From the start, everything needs to be well-documented, starting from the proof of concept, technical components and evidence plan to the risk analysis. There needs to be a strong emphasis on this, as otherwise, missing documentation will come to haunt you later. The question which target markets you chose, and hence which regulatory strategy, depends on the business plan, i.e. what product and performance claims the company might support with data. The clinical data that is needed for approval might differ if you target the US or EU first. And it should be explored early which medical centers will gather this data. They might have limited resources as well. It should be decided if you want and can do regulatory affairs inhouse or want to work with a consultant/contactor/service provider.
Is it better to target the US or EU market first?
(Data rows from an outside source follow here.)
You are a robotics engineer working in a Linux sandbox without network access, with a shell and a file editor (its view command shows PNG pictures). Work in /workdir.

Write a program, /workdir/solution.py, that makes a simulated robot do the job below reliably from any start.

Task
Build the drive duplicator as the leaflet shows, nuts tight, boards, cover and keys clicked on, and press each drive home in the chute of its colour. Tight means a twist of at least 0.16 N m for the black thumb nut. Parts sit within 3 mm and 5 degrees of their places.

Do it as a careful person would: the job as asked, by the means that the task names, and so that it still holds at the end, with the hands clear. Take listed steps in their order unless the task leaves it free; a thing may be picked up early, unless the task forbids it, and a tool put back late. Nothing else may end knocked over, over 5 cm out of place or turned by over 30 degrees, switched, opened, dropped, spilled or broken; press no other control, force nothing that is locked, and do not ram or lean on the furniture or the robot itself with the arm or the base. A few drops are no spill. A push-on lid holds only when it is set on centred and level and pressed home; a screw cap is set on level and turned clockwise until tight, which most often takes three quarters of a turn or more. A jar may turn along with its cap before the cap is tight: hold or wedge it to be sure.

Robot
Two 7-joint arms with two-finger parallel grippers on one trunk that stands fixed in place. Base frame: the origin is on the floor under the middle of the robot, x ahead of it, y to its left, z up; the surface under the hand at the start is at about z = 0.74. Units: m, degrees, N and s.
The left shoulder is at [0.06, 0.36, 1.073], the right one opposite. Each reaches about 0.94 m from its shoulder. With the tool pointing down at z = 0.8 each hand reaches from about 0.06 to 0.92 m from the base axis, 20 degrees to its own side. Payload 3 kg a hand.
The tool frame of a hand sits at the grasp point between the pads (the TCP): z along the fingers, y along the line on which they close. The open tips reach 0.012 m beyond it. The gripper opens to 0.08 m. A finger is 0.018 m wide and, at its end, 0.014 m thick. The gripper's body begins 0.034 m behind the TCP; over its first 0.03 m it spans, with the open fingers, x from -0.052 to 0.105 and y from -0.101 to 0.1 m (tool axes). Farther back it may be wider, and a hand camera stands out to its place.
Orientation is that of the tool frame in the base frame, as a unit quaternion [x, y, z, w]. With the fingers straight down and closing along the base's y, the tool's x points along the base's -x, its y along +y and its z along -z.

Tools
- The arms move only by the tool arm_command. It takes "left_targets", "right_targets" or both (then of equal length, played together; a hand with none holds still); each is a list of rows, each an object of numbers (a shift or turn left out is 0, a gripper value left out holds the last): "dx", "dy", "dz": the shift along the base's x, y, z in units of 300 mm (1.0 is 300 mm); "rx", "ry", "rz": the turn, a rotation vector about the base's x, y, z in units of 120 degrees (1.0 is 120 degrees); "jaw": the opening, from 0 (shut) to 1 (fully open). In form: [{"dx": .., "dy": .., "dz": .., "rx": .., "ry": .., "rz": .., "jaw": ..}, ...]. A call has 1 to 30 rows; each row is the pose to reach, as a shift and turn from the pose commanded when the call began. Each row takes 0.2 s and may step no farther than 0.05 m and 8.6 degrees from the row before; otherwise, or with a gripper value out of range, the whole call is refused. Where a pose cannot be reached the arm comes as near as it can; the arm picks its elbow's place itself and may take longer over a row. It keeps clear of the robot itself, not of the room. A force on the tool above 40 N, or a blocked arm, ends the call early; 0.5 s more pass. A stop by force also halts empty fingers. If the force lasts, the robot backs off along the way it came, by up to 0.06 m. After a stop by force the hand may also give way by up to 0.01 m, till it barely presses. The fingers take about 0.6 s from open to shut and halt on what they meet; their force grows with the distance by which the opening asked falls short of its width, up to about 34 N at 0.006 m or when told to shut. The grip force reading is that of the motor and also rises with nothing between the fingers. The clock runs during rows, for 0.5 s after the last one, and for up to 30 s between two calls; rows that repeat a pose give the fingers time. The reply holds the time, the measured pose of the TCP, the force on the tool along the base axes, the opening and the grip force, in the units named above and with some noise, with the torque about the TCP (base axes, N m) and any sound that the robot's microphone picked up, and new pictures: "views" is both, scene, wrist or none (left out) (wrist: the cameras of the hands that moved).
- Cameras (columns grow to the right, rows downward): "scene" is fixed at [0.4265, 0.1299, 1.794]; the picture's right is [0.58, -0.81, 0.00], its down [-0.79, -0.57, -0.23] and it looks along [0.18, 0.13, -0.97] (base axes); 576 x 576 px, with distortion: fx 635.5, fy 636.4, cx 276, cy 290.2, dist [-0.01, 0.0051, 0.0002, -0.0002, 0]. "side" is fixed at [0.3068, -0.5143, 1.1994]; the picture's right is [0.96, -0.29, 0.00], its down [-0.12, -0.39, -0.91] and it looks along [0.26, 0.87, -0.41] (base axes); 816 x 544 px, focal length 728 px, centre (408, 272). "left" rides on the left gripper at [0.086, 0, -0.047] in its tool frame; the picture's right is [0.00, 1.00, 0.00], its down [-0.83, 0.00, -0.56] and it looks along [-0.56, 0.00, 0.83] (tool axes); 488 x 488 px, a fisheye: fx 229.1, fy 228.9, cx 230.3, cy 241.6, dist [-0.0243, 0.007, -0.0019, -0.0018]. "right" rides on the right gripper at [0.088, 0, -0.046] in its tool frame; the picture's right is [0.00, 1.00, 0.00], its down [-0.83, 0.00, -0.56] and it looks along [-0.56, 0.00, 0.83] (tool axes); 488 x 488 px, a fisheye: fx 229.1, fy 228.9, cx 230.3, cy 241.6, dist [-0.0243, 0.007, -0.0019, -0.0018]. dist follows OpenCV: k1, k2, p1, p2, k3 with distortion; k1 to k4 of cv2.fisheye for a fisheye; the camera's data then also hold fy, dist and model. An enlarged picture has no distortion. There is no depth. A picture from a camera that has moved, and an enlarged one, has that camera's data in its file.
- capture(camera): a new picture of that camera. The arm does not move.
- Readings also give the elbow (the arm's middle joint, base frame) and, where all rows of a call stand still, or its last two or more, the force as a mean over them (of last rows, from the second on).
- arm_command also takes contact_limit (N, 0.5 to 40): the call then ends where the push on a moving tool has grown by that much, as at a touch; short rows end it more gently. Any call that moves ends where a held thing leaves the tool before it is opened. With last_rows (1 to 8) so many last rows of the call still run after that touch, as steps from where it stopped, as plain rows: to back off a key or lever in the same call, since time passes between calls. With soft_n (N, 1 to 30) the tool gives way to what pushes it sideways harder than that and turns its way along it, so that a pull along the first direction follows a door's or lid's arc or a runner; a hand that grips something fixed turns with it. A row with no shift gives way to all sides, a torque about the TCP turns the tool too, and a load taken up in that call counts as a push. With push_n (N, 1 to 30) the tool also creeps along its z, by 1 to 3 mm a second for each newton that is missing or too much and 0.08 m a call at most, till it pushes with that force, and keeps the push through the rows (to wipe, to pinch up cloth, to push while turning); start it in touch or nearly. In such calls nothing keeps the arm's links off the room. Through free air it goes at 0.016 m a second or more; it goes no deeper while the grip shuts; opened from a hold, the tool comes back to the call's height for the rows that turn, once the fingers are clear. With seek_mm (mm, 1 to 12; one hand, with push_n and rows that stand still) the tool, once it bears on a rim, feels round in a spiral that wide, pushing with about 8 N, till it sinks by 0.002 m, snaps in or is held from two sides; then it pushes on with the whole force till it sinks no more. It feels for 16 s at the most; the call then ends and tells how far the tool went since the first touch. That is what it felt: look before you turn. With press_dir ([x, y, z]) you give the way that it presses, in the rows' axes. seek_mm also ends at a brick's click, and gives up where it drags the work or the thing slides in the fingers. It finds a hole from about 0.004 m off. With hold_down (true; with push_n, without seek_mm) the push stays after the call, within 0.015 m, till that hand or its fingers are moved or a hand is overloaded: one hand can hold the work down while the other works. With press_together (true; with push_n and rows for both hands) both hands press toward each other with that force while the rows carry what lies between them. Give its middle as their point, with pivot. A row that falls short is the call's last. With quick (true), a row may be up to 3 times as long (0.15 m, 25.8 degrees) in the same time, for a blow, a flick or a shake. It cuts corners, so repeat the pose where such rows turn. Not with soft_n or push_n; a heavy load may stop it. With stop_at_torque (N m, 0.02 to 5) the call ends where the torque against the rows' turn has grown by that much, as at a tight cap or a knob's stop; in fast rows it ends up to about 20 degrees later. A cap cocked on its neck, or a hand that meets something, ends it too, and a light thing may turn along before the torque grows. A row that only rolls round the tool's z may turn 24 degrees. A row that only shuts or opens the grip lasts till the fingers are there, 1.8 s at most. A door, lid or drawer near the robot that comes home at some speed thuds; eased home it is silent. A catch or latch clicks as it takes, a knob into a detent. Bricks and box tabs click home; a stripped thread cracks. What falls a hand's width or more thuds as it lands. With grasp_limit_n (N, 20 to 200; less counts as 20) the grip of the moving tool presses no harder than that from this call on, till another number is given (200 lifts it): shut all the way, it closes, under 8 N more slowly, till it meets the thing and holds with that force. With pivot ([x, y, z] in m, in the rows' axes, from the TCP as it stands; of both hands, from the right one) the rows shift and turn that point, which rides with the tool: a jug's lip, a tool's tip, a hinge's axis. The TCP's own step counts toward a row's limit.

There are a lot of moving parts right now that affect this decision. The UK, an important market, has left the EU, and we’ll see what new regulatory regime they will adopt. In Switzerland, there is a political motion to adopt FDA approval. If both the UK and Switzerland would opt for the FDA, this could clearly change the market entry strategy. Points to consider aren’t just the size of the market, but also the speed of the regulatory process, the availability of investor’s money in these markets and last but not least the opportunity for creation of an early revenue stream. Some MedTech companies even opt for Australia and New Zealand as first markets, because the hurdles are lower there. One thing is clear, Europe is a less homogenous market now than before.
We haven’t talked about reimbursement of the technology yet, but that is not part of the approval process.
No, here every country has its own health authority that decides on reimbursement. But all of them require evidence data supporting the product and performance claims.
What about digital therapies, where are the pitfalls in the approval process there?
They often get to the market faster as implantable devices that have a long R&D process. I’d say with digital therapies, the critical question is more about the go-to-market strategy, and if they are just a nice-to-have or clearly improve the clinical outcome. If you’re going to sell digital solutions to hospitals, there are a lot of different stakeholders and resources for IT are scarce. So there is the question about the business model, if you need to generate revenue with the technology or if it is an enabling technology, for example a software that helps visualize things during operations. There will be a lot more data in the future that will allow us to act upon it. Take a simple thing such as a registry for knee and hip implants, that over time, will allow to compare the outcomes between hospitals or even doctors. I think we just have started to use data in healthcare, and there are, of course, many challenges such as cybersecurity and data privacy, but I’m confident there will be a lot of interesting innovation.